Approaching Susquatane

It was an old diversionary tactic, one Kormagan had learned back in the first wave she’d served with. The nukes her engineers had armed her stealth probes with weren’t likely to do much to Enterprise, which surely would have detected the threats before they got close. Baladon had told her that unlike Deathstrike, Enterprise was likely to have functioning shields.

But nothing would stop the weapons when directed at the ground—particularly when the starship was on the other side of the planet. It had only remained to see whether Enterprise would take the bait.

It had. The vessel from “Starfleet”—that was the odd word Baladon used—had abandoned Susquatane’s nightside. Kormagan had given the command then for her troop modules to emerge from the nebula. Twenty-four assault transports, just like hers, screamed toward the planet and its camps, unbeknownst to Enterprise’s crew.

Of course, the starship would try to return as soon as those occupants heard there was a threat. They would be stopped. Not by Kormagan, but by the capital ships of her flotilla: the combat module carriers. With their troop modules detached, the streamlined vessels that remained were nimble battleships, awaiting their cue in the nebula over the dayside. Kormagan looked at the synchronized timer on her helmet interface.

All right, carriers, you’re on.

And so was she. “Atmospheric entry in twenty seconds,” her navigator called out over her comm system.

She looked to her troops, lined up before their drop doors and ready to be deployed. “You know the objective,” she called out. “Every target you kill is like wasting one of your own people. They are your own people. So take care of our cargo.” She raised an armored fist. “For K’davu!”

“For K’davu!” the warriors shouted.

Kormagan gave her gear a last check and stepped into her own drop bay. The wavemaster always went with the strike teams; any other practice would be foolish. She shuddered to imagine any military so fearful that it would protect its superior officers like precious plants. No, she had to show her forces the way—and besides, she loved it.

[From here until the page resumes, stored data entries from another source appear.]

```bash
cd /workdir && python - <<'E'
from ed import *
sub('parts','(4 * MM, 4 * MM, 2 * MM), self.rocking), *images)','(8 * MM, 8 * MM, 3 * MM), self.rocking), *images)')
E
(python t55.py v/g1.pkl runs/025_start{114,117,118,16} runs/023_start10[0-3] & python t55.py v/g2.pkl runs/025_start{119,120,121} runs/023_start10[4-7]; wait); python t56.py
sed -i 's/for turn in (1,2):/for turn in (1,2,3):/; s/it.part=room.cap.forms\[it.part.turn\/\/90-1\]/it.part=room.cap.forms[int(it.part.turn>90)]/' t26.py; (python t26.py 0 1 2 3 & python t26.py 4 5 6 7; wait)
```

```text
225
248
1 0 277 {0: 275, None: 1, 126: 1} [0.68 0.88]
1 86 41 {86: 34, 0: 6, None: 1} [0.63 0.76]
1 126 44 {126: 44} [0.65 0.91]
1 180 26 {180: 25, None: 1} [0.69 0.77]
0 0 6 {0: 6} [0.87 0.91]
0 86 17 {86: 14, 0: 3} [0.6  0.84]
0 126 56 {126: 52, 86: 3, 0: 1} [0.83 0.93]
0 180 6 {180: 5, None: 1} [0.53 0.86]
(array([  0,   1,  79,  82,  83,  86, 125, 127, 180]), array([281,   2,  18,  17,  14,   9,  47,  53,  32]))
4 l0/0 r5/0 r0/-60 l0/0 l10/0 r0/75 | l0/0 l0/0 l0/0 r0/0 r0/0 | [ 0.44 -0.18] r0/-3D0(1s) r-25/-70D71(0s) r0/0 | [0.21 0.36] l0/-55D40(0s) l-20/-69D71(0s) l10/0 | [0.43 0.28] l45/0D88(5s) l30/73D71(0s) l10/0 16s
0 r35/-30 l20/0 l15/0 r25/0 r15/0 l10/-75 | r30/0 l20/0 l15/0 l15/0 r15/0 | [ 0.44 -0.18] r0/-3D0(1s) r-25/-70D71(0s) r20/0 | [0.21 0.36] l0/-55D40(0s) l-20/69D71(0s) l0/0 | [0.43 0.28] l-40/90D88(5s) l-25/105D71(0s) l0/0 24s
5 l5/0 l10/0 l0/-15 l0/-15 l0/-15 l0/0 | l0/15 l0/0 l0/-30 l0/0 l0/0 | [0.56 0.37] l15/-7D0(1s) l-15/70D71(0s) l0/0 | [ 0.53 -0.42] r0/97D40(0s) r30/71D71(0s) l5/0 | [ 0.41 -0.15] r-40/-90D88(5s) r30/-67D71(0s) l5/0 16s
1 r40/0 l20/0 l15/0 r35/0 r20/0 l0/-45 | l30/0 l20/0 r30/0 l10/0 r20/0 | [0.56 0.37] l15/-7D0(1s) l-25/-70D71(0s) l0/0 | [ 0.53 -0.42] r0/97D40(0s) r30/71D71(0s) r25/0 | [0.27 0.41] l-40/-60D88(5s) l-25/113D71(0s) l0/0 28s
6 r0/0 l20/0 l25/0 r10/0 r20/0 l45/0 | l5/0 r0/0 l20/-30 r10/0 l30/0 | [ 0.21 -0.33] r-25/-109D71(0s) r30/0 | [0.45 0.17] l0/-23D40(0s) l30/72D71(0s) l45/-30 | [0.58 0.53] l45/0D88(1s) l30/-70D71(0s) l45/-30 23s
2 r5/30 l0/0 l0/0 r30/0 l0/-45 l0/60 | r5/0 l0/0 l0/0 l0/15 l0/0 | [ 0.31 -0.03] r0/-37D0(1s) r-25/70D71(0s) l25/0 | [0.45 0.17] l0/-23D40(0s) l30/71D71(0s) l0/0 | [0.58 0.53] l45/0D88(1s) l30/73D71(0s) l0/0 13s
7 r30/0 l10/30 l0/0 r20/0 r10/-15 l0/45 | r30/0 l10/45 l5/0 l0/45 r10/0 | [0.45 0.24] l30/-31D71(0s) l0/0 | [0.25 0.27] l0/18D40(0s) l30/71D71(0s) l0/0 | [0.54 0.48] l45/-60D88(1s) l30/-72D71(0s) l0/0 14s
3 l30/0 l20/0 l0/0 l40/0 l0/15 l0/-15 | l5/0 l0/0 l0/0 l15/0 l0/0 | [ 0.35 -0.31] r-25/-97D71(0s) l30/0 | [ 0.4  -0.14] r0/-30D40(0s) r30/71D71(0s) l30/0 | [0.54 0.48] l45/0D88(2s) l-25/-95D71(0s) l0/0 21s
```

She had ever since the first time she had put on armor and joined her fellow warriors. Different species, all given equal abilities and united for one great cause. Her kind had evolved to live in the desert, seldom entering the cold. Since donning armor, she’d fought in every clime imaginable—and she was about to set foot on an icecap.

“Starfleet,” Kormagan thought as air buffeted the ship. The word sounded so arrogant. They certainly think a lot of themselves. She would soon make up her own mind.